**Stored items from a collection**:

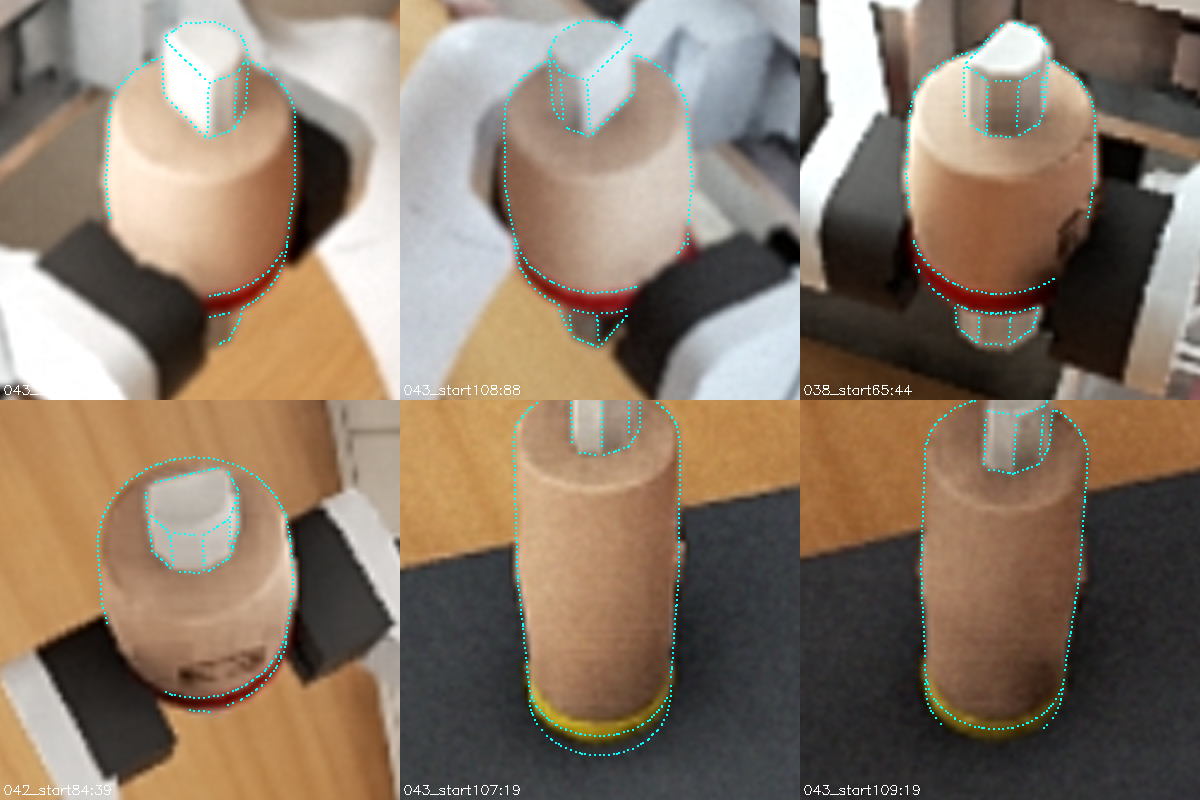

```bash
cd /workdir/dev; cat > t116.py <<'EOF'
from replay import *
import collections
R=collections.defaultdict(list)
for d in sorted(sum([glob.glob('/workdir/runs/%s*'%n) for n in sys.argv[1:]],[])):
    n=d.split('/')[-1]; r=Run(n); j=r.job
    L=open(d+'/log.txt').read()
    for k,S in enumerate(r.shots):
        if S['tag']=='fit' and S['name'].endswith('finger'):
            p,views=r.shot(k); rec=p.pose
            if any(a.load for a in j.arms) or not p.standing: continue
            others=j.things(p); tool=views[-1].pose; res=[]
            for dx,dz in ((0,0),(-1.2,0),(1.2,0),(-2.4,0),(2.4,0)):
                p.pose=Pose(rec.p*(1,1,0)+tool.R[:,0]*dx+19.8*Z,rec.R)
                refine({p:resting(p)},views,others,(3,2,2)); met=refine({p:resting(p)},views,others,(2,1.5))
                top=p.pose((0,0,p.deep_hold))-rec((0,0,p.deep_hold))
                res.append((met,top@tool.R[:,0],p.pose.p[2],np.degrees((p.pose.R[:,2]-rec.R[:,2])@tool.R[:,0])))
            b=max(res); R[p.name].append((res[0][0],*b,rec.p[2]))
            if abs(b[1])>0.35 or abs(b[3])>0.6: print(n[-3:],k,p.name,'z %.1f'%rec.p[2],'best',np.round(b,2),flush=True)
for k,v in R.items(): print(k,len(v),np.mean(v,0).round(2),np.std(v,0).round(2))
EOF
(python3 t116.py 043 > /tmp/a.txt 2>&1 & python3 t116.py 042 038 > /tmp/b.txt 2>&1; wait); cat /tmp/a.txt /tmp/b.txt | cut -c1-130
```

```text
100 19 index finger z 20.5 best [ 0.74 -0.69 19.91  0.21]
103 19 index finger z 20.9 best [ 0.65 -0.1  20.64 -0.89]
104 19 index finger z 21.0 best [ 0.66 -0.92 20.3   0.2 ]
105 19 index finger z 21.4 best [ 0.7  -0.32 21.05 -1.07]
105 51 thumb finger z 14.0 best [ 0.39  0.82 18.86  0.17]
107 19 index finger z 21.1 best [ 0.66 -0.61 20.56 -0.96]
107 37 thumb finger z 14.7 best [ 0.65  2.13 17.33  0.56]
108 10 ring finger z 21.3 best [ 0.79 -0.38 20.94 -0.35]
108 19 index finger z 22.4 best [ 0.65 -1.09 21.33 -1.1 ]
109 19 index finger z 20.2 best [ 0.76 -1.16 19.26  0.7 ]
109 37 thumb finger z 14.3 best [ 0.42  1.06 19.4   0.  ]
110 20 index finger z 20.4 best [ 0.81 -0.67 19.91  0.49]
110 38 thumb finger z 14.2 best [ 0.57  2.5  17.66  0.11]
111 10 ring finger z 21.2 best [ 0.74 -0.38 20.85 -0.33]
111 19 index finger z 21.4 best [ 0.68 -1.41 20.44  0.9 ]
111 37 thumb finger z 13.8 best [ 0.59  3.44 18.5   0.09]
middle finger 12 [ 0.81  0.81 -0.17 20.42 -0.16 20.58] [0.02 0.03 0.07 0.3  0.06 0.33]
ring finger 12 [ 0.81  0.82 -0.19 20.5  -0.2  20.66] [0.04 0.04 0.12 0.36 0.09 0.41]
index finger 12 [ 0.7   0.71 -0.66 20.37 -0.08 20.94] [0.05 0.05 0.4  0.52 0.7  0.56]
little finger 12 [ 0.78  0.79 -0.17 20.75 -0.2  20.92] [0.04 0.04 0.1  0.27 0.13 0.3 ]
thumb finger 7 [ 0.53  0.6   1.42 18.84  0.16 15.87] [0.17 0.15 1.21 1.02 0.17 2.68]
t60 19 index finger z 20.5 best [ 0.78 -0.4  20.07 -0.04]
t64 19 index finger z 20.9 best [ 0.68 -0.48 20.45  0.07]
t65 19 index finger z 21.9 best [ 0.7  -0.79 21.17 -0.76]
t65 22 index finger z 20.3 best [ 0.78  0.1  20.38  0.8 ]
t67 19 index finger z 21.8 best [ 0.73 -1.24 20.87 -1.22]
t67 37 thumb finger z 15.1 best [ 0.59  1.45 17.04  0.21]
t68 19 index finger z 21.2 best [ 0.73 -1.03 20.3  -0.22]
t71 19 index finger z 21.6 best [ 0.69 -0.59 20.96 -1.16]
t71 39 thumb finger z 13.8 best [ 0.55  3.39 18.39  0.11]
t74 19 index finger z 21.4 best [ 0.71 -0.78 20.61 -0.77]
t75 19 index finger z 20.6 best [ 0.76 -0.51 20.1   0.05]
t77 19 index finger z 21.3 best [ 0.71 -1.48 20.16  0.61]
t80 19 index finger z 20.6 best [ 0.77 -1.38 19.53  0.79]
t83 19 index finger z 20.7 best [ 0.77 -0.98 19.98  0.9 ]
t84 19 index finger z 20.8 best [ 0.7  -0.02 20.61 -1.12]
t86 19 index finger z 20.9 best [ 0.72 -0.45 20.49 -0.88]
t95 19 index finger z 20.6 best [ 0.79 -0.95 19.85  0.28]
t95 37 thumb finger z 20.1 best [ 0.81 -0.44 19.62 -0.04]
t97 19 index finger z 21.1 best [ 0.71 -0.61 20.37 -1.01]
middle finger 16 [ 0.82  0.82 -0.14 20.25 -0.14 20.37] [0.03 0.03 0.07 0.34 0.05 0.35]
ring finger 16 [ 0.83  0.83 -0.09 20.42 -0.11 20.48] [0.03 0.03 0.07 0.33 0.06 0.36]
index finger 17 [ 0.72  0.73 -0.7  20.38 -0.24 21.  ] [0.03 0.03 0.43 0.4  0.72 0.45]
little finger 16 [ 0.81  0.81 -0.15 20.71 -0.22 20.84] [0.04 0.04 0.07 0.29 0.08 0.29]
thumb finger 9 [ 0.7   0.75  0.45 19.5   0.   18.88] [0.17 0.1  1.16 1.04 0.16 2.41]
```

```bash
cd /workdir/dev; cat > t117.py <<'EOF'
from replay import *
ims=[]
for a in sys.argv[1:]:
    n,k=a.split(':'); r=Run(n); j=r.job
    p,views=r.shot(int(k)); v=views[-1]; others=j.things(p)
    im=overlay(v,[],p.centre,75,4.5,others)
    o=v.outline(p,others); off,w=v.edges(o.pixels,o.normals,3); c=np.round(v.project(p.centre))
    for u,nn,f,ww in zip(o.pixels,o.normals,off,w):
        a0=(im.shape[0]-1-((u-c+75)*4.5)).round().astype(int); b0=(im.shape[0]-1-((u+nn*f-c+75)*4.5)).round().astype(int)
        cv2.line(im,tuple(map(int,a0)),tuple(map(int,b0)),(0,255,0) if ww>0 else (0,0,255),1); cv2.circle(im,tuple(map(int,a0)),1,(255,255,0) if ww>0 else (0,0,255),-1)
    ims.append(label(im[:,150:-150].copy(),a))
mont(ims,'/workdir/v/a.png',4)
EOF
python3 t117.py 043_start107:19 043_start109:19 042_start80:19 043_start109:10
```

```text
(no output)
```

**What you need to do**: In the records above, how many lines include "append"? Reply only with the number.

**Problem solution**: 3